Because the MRIL tool responds to matrix fluid, NMR
technology is not applicable to hard rock reservoirs with fracture
One of the NMR applications that captured the fancy
of operators early on is the now-commonplace DHT. It allows the
accurate measurement and quantification of water, light oil and
gas in the near-wellbore region investigated by the tool.
"Direct Hydrocarbon Typing has become so fundamental,
it's now like bread and butter," Cherry said. "Almost every log
we run is a hydrocarbon typing log."
New Tools Continue
As one tool becomes "old hat", others invariably
come along to keep the cutting-edge sharpened, such as the new Magnetic
Resonance Imaging Logging-While Drilling (MRIL® -WD™) system, which
was introduced last summer.
It is now being used commercially in the Gulf of
Mexico and the North Sea.
"It's like the MRIL logging tool in that it provides
information about fluid, irreducibles, permeability and other applications
you get from the logging tool," Cherry noted, "but you can do it
in real-time while drilling."
Another tool now being field-tested is a magnetic
resonance module called MRILab® that goes with Halliburton's Reservoir
Description Tool (RDT®) — a formation tester-type tool.
The MRILab downhole fluids analyzer module takes
MRI measurements of fluids as they flow directly from the reservoir
into the RDT tool through the RDT pads, allowing the evaluation
team to measure parameters that give indications of the viscosity
of the fluid, according to Cherry.
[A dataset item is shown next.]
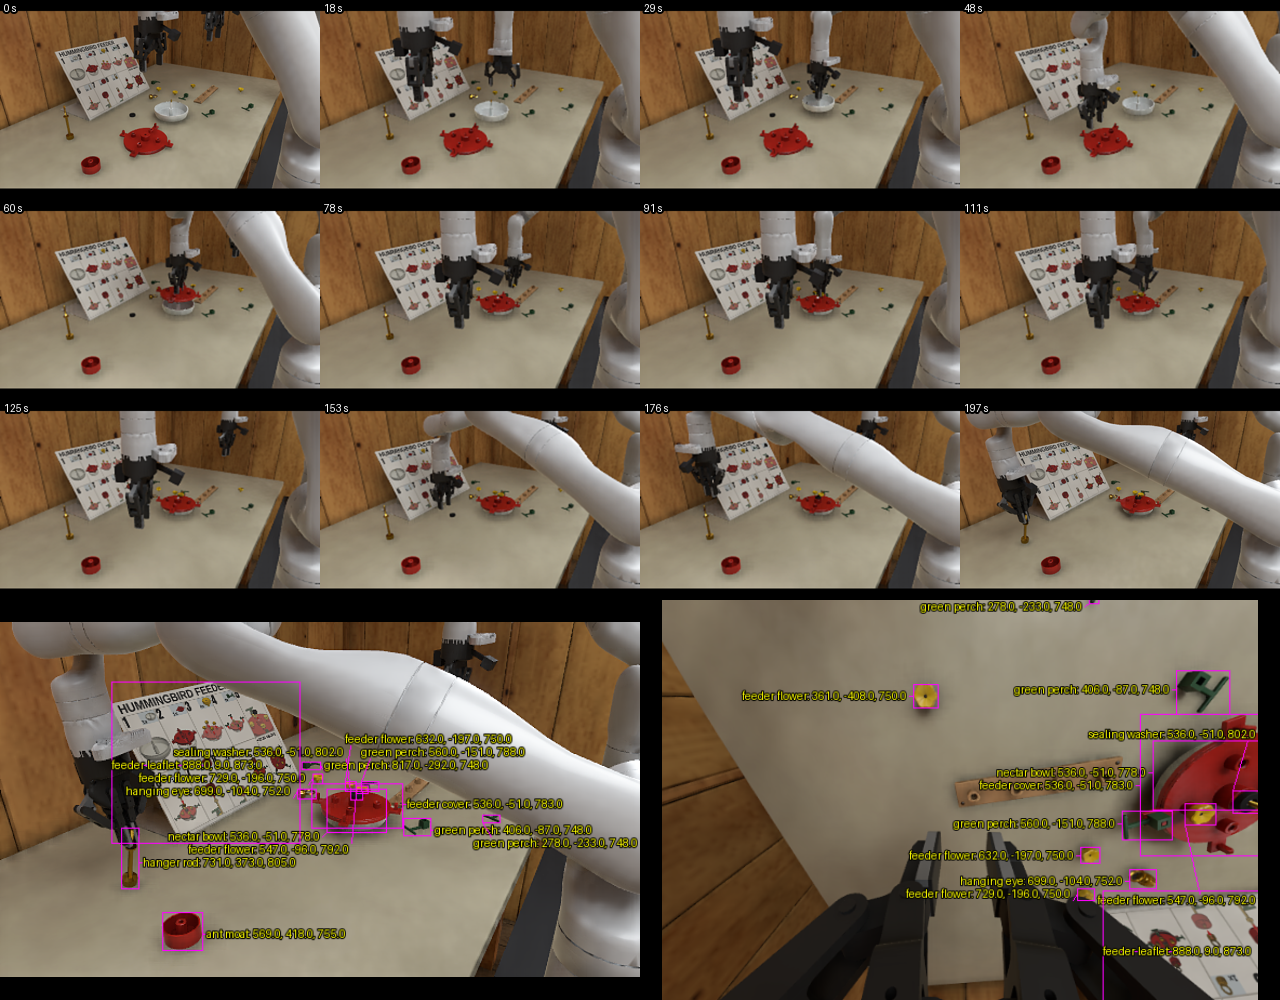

It addresses the difficult problem
of differentiating oil base mud filtrate from connate hydrocarbons.
"When you start sampling a formation, you want to
know what's the native fluid, not the filtrate," said Charles Siess,
global MRIL product manager at Halliburton. "With an oil-based mud
instead of a water-based mud in an oil zone, trying to figure if
you went from oil-based filtrate to native crude is tough.
"In measuring the magnetic resonance parameters of
reservoir fluids as they flow through the MRILab, what we see is
there is a difference in signature between the filtrate and the
The MRILab module provides in-situ fluid characteristics
at reservoir PVT conditions. By taking measurements downhole, the
samples are not altered as they are when sent to a lab for analysis,
where the lab must try to reconstruct reservoir conditions.
"We think it's important to get these measurements
in-situ," Cherry said. "By measuring fluids directly you get the
raw fluid measurement and get the exact parameters you need for
use in log interpretation of either the LWD or the wireline tool.
"In other words, if you have fluid measurement from
MRILab, you know exactly what the fluid properties are," he said,
"and this enhances interpretation accuracy of the well log."